When it comes to Cut, GIA only offers an overall cut assessment on round brilliant diamonds and, to date, hasn’t announced any plans to extend their cut grading to any other shape.
AGS has developed the only scientifically verified system for analyzing the cut quality and light performance of diamonds which built upon their proportion based cut grade.
This scientific performance cut grade system is particularly useful as it can be applied across numerous diamond shapes and facet arrangements, including oval, princess, and cushion cuts, as well as the pioneering round brilliant cut. It considers more physical measurements of a diamond and uses more computer analysis that the previous system.
Diamonds are graded on a scale of 1 through to 10 based on their cut, with 1 being the highest grading that can be given.

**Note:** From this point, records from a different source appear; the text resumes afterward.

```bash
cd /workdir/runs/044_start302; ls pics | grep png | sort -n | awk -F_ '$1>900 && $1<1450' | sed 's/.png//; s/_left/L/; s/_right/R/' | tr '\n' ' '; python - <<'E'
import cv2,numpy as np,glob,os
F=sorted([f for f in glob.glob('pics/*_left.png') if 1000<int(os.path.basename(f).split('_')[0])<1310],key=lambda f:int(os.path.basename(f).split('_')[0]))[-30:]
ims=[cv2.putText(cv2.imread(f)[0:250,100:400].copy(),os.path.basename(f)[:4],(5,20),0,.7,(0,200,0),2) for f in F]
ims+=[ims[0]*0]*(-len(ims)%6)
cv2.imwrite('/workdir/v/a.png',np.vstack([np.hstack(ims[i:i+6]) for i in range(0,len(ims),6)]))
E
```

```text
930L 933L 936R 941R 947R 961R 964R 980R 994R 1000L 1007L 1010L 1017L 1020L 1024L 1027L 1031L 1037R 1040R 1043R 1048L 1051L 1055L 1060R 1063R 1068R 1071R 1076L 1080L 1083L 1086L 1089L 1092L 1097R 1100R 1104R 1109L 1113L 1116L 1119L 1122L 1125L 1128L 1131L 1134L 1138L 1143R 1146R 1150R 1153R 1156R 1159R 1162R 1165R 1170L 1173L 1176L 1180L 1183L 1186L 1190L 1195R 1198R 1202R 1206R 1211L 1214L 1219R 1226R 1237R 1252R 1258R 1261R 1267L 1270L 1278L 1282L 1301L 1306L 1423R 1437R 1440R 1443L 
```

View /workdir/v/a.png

Under this grading system, the consumer is given details of the diamond, including the cut, symmetry, shape, dimensions, carat, and profile, along with a final grading. As the AGS cut certification eliminates the need for human verification, it removes the subjectivity associated with color and clarity certification.

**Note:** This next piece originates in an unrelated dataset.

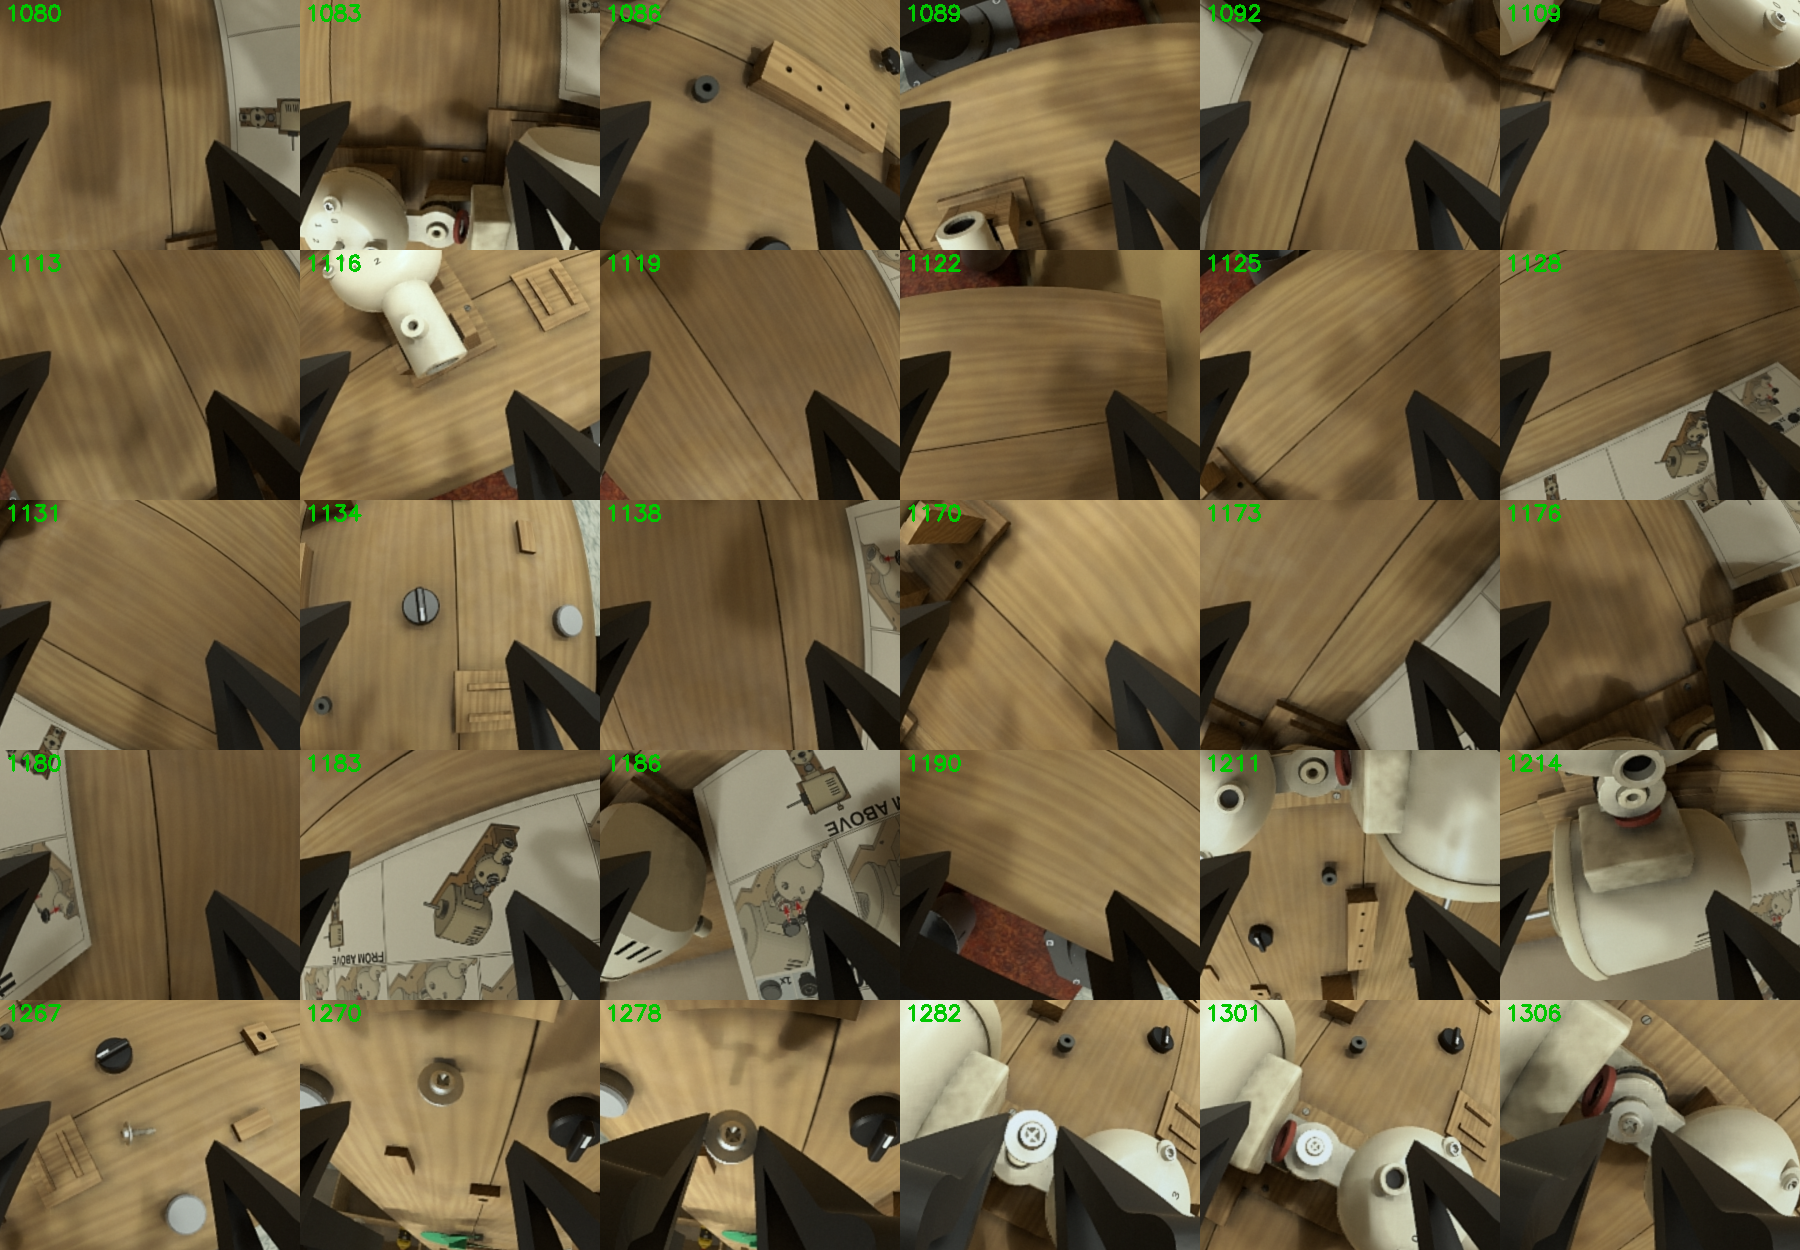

AGS’ cut certification is held in high regard, as this was the first lab to provide the Ideal Cut Grade for the Round Brilliant Diamond, also known as the AGS triple zero cut or AGS Ideal.

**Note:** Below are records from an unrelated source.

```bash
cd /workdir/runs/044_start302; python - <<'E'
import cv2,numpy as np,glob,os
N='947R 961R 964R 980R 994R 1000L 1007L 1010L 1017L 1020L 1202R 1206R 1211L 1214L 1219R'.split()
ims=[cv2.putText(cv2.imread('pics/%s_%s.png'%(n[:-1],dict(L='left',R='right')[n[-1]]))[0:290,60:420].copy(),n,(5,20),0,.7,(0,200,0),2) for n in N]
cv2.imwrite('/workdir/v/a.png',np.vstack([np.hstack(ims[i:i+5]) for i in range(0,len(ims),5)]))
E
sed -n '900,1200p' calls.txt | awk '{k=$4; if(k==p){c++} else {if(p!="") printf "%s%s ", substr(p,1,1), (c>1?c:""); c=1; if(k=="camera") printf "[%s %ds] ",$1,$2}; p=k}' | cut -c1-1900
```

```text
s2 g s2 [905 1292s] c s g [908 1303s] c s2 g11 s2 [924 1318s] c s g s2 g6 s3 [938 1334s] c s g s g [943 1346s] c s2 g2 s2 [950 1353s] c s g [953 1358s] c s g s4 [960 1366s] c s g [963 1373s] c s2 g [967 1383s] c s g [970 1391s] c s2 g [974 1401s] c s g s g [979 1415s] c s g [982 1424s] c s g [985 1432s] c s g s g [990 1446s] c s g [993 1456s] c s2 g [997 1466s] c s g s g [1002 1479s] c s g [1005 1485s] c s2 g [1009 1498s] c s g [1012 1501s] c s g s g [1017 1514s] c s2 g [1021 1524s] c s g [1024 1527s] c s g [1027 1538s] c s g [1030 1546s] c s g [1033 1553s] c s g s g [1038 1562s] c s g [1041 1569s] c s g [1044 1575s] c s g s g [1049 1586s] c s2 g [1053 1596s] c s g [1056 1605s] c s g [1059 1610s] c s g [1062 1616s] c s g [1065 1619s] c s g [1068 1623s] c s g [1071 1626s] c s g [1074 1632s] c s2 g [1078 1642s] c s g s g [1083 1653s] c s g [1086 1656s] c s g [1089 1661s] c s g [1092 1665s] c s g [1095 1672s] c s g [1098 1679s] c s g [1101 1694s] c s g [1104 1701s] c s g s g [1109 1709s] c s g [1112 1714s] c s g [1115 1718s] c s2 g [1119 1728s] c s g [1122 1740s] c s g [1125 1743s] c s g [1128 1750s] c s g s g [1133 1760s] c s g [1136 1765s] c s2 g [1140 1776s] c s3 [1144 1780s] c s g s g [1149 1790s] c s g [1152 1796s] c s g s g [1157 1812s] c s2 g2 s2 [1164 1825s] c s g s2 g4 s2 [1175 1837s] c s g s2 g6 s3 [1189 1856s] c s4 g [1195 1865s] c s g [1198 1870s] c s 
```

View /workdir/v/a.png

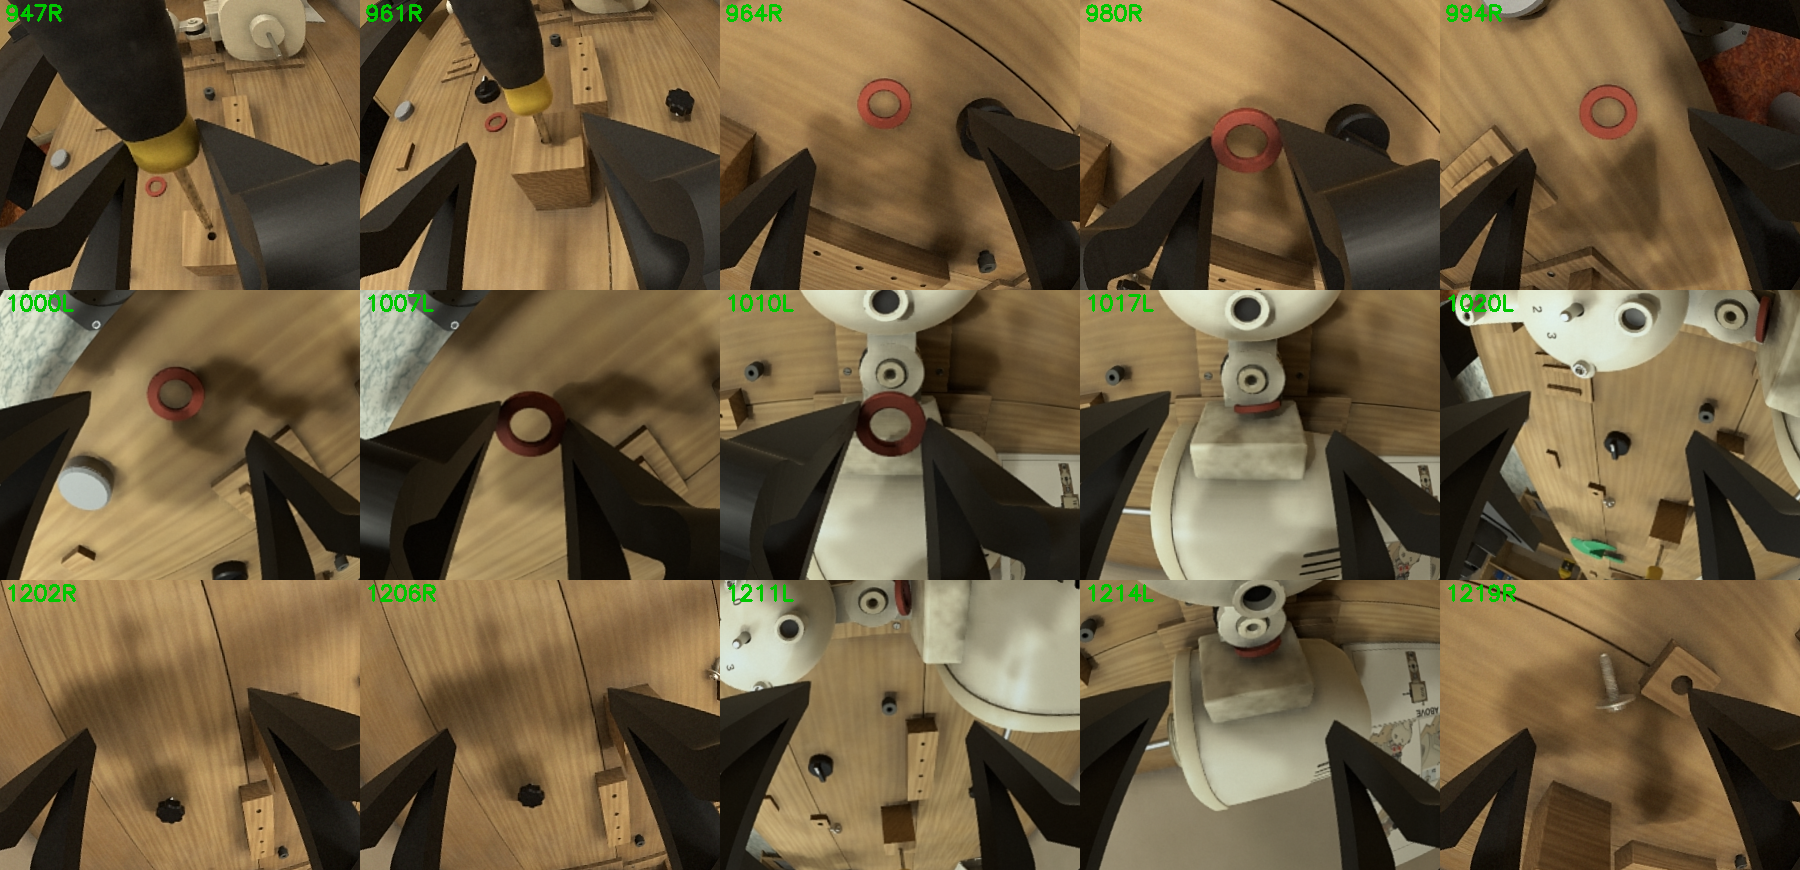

The labs’ individual approach to Cut grading can be traced back to their origins. Because GIA was founded by people working within the industry, they weren’t really interested in light performance as achieving the highest grading might involve sacrificing carat, which wasn’t in their interest. After all, no retailer would want to sacrifice the weight of a diamond to improve its cut as this would require more skill, time, and precision, making the process more expensive.
Although GIA have started offering a Cut grading, this is still extremely limited in comparison to AGS and so, for this reason, we’d only recommend using AGS for this aspect of the process. GIA should only be used if it comes complete with light performance images as their cut grading system is way to broad to get a comprehensive understanding of a diamond’s cut without it. Learn more about Diamond Cut here.
When it comes to assessing the Carat of the diamonds, both AGS and GIA follow a similar process. However, it’s important to note that whilst GIA only measures to 2 decimal points, AGS measures to three, making it slightly more precise.
There can be little doubt that both the AGS and the GIA are held in high regard when it comes to the grading certification of diamonds.
Rather than competing against each other to be the most respected or trustworthy source of certification, GIA and AGS should be viewed as sister organizations who, between them, provide a full and comprehensive certification process.
Whilst the two labs use different grading scales, which can seem confusing to inexperienced diamond buyers, measures are taken to try and ensure that the respective gradings are consistent. For example, both labs use master color sets for grading diamond color. The master sets used by AGS are graded by GIA and assembled according to the strict standards GIA has established for their use. In addition to this, AGS employees are actually usually GIA trained to ensure consistency across the board.
Although AGS is small in size in comparison to GIA, it is just as important, having established a name for itself as a pioneer in the critical area of diamond cut analysis, filling the gap left by the GIA. With this in mind, an AGS report provides more in-depth information relating to the cut quality and light performance of the diamond. As Cut is the most important of the 4Cs, it is perhaps not surprising that the lab’s attention to detail when it comes to this aspect of the certification process has fuelled the demand for services offered by AGS labs.
Taking all this into account, I would be happy to trust a diamond grading by either GIA or AGS, and would be confident in advising you to do the same. However, if you’re looking for more detailed information in terms of the cut of the diamond, AGS is likely to provide a more comprehensive and satisfactory certification service. In fact, we would only ever recommend using a GIA cut grading if light performance images were also supplied as the lab’s cut grading is way too broad without them.